An overdose is a toxic amount of one or more substances that stop the body from working properly. People at risk of an opioid overdose may be defined as meeting the following criteria:

  • Known or suspected prescription opioid dependence
  • Polysubstance use, specifically if an individual is using other depressants such as benzodiazepines or alcohol
  • Using alone or in an unfamiliar environment
  • Using substances from an unknown source or dealer
  • History of emergency care for opioid use
  • Opioid use with known or suspected use of alcohol or benzodiazepines
  • Release from a correctional facility with a history of opioid dependence
  • Discharge from a treatment program for opioid dependence
  • Using high doses of prescription opioids

Naloxone is a medication that acts as an opioid antagonist that temporarily reverses an opioid overdose. Naloxone is delivered intramuscularly (through muscle), or intranasally (through the nose) under the brand name Narcan. The medication can reverse the effects of the opioid by blocking the opioid receptors in the brain, but will only last for a short period of time. It will not have any effect on non-opioids that might be in the body. As with all health services, each province across Canada has unique regulations and frameworks in place for accessing naloxone.

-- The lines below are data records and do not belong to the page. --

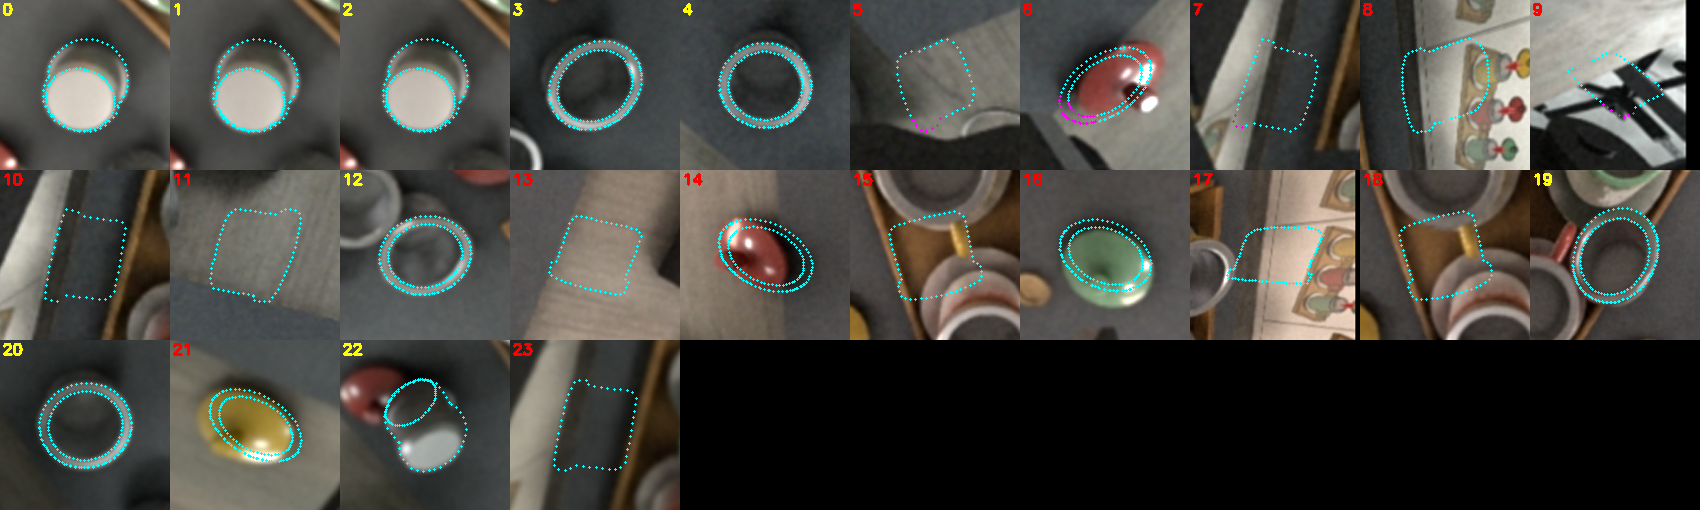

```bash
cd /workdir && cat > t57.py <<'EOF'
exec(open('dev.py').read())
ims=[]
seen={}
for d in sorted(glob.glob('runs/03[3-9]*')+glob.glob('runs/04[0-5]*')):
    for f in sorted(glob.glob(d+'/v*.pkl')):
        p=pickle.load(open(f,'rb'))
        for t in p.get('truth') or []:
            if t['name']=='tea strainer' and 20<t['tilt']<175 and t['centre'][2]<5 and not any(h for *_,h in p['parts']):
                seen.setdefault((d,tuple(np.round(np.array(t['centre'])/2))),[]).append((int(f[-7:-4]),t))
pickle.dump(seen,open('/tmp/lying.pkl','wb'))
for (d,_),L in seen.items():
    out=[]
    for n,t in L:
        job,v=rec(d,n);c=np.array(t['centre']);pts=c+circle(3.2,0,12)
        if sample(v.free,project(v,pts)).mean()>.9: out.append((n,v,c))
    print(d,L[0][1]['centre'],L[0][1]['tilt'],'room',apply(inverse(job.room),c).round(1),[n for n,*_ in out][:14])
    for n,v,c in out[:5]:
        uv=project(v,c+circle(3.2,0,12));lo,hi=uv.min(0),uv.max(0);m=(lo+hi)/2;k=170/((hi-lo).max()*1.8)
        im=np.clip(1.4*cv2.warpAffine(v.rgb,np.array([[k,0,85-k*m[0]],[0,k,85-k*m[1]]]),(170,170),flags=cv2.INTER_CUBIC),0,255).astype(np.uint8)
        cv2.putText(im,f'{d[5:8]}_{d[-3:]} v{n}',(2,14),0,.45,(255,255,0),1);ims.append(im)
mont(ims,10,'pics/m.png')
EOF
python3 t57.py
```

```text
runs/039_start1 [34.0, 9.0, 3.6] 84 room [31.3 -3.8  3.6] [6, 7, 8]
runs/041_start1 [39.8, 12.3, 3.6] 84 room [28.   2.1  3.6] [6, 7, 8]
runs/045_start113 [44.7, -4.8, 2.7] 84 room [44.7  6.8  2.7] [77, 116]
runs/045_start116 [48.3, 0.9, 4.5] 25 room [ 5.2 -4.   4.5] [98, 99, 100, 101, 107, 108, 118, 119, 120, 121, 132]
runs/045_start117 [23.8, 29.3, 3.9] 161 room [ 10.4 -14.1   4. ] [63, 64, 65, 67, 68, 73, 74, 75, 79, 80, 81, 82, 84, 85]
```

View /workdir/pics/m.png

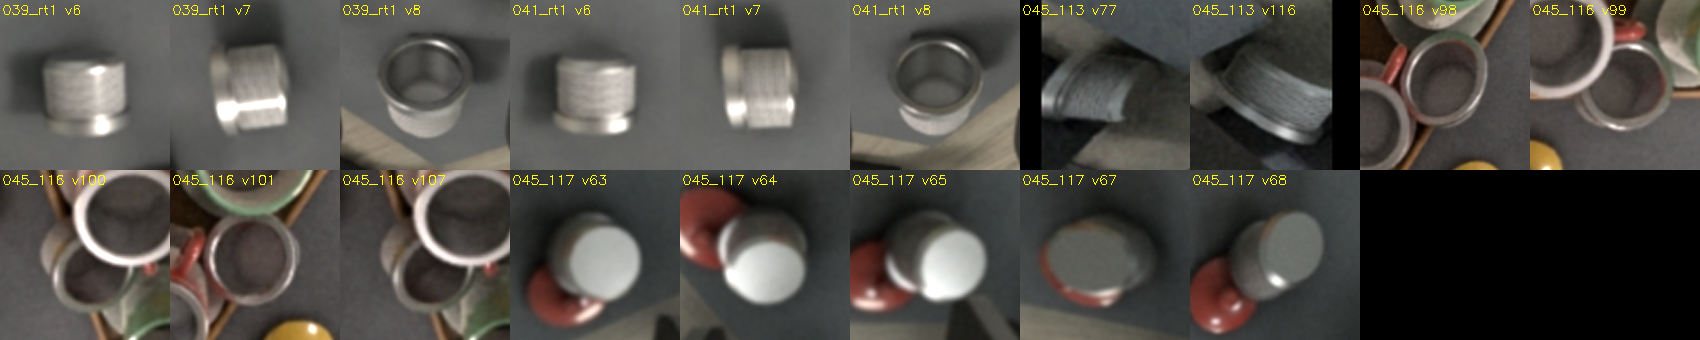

Administering naloxone can assist the person experiencing an overdose in breathing more normally and potentially regaining consciousness. This provides time to seek emergency medical attention to treat the overdose in order to prevent further health concerns. As such, it is important that all first responders, including paramedics, fire fighters and police officers, carry naloxone, and that this life-saving medication be available in public places, like malls, stadiums and bars. Much like the way that defibrillators have become available in public spaces to assist a person experiencing a heart attack, naloxone too must be made available to assist anyone experiencing an opioid-related emergency.

Recently, the Canadian Mental Health Association Ontario developed a resource for supporting individuals, organizations and communities to become better educated on the impact of opioids and how best to recognize and respond to opioid overdoses, as well as information about naloxone.

With an average of eight opioid-related deaths per day, our country is in crisis. We must not overlook this important conversation.